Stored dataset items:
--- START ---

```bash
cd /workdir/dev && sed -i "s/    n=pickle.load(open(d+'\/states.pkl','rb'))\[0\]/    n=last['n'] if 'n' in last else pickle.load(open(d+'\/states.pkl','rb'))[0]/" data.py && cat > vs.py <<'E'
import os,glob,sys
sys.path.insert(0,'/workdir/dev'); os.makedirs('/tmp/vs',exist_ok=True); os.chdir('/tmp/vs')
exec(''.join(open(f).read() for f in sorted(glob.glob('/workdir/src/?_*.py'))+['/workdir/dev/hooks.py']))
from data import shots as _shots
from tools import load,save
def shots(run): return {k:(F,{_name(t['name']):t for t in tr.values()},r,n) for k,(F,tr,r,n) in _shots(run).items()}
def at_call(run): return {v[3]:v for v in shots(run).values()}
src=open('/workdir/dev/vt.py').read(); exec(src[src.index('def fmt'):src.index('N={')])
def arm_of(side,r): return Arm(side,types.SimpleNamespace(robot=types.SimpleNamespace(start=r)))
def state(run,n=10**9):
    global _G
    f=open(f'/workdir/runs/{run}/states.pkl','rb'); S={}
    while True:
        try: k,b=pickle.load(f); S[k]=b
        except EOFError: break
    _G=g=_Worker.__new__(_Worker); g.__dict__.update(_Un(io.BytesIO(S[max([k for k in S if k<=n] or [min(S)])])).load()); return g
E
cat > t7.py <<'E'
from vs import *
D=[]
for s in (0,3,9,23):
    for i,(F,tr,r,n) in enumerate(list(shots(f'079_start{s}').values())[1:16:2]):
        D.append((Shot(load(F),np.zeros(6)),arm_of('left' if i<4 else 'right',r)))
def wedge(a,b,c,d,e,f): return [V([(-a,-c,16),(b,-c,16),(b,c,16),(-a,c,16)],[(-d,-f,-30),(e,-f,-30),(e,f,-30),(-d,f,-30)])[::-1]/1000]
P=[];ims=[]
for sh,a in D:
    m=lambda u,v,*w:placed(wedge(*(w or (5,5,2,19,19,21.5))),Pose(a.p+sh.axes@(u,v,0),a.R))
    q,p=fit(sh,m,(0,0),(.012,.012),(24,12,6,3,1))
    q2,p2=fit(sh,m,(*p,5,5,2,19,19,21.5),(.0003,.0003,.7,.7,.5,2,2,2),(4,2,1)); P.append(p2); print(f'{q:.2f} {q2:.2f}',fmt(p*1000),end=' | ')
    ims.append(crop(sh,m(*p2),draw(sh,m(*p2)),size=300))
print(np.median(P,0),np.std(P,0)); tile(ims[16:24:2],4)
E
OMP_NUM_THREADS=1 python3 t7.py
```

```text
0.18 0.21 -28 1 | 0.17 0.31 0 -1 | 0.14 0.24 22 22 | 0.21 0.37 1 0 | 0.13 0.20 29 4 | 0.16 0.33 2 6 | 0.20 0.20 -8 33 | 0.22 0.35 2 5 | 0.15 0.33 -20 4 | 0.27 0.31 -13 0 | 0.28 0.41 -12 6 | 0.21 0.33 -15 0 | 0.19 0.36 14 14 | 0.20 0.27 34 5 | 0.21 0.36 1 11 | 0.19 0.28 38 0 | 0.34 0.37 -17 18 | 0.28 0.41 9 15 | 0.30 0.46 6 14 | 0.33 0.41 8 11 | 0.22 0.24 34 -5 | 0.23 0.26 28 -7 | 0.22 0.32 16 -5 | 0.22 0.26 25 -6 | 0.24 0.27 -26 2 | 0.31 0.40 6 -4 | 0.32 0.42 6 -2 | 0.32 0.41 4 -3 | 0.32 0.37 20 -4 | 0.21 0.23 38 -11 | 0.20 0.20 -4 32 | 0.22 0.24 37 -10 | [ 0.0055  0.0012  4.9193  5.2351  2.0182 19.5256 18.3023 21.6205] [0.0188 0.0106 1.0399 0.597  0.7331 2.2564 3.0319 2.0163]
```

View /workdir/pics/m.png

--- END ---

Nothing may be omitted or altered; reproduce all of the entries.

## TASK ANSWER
```bash
cd /workdir/dev && sed -i "s/    n=pickle.load(open(d+'\/states.pkl','rb'))\[0\]/    n=last['n'] if 'n' in last else pickle.load(open(d+'\/states.pkl','rb'))[0]/" data.py && cat > vs.py <<'E'
import os,glob,sys
sys.path.insert(0,'/workdir/dev'); os.makedirs('/tmp/vs',exist_ok=True); os.chdir('/tmp/vs')
exec(''.join(open(f).read() for f in sorted(glob.glob('/workdir/src/?_*.py'))+['/workdir/dev/hooks.py']))
from data import shots as _shots
from tools import load,save
def shots(run): return {k:(F,{_name(t['name']):t for t in tr.values()},r,n) for k,(F,tr,r,n) in _shots(run).items()}
def at_call(run): return {v[3]:v for v in shots(run).values()}
src=open('/workdir/dev/vt.py').read(); exec(src[src.index('def fmt'):src.index('N={')])
def arm_of(side,r): return Arm(side,types.SimpleNamespace(robot=types.SimpleNamespace(start=r)))
def state(run,n=10**9):
    global _G
    f=open(f'/workdir/runs/{run}/states.pkl','rb'); S={}
    while True:
        try: k,b=pickle.load(f); S[k]=b
        except EOFError: break
    _G=g=_Worker.__new__(_Worker); g.__dict__.update(_Un(io.BytesIO(S[max([k for k in S if k<=n] or [min(S)])])).load()); return g
E
cat > t7.py <<'E'
from vs import *
D=[]
for s in (0,3,9,23):
    for i,(F,tr,r,n) in enumerate(list(shots(f'079_start{s}').values())[1:16:2]):
        D.append((Shot(load(F),np.zeros(6)),arm_of('left' if i<4 else 'right',r)))
def wedge(a,b,c,d,e,f): return [V([(-a,-c,16),(b,-c,16),(b,c,16),(-a,c,16)],[(-d,-f,-30),(e,-f,-30),(e,f,-30),(-d,f,-30)])[::-1]/1000]
P=[];ims=[]
for sh,a in D:
    m=lambda u,v,*w:placed(wedge(*(w or (5,5,2,19,19,21.5))),Pose(a.p+sh.axes@(u,v,0),a.R))
    q,p=fit(sh,m,(0,0),(.012,.012),(24,12,6,3,1))
    q2,p2=fit(sh,m,(*p,5,5,2,19,19,21.5),(.0003,.0003,.7,.7,.5,2,2,2),(4,2,1)); P.append(p2); print(f'{q:.2f} {q2:.2f}',fmt(p*1000),end=' | ')
    ims.append(crop(sh,m(*p2),draw(sh,m(*p2)),size=300))
print(np.median(P,0),np.std(P,0)); tile(ims[16:24:2],4)
E
OMP_NUM_THREADS=1 python3 t7.py
```

```text
0.18 0.21 -28 1 | 0.17 0.31 0 -1 | 0.14 0.24 22 22 | 0.21 0.37 1 0 | 0.13 0.20 29 4 | 0.16 0.33 2 6 | 0.20 0.20 -8 33 | 0.22 0.35 2 5 | 0.15 0.33 -20 4 | 0.27 0.31 -13 0 | 0.28 0.41 -12 6 | 0.21 0.33 -15 0 | 0.19 0.36 14 14 | 0.20 0.27 34 5 | 0.21 0.36 1 11 | 0.19 0.28 38 0 | 0.34 0.37 -17 18 | 0.28 0.41 9 15 | 0.30 0.46 6 14 | 0.33 0.41 8 11 | 0.22 0.24 34 -5 | 0.23 0.26 28 -7 | 0.22 0.32 16 -5 | 0.22 0.26 25 -6 | 0.24 0.27 -26 2 | 0.31 0.40 6 -4 | 0.32 0.42 6 -2 | 0.32 0.41 4 -3 | 0.32 0.37 20 -4 | 0.21 0.23 38 -11 | 0.20 0.20 -4 32 | 0.22 0.24 37 -10 | [ 0.0055  0.0012  4.9193  5.2351  2.0182 19.5256 18.3023 21.6205] [0.0188 0.0106 1.0399 0.597  0.7331 2.2564 3.0319 2.0163]
```

View /workdir/pics/m.png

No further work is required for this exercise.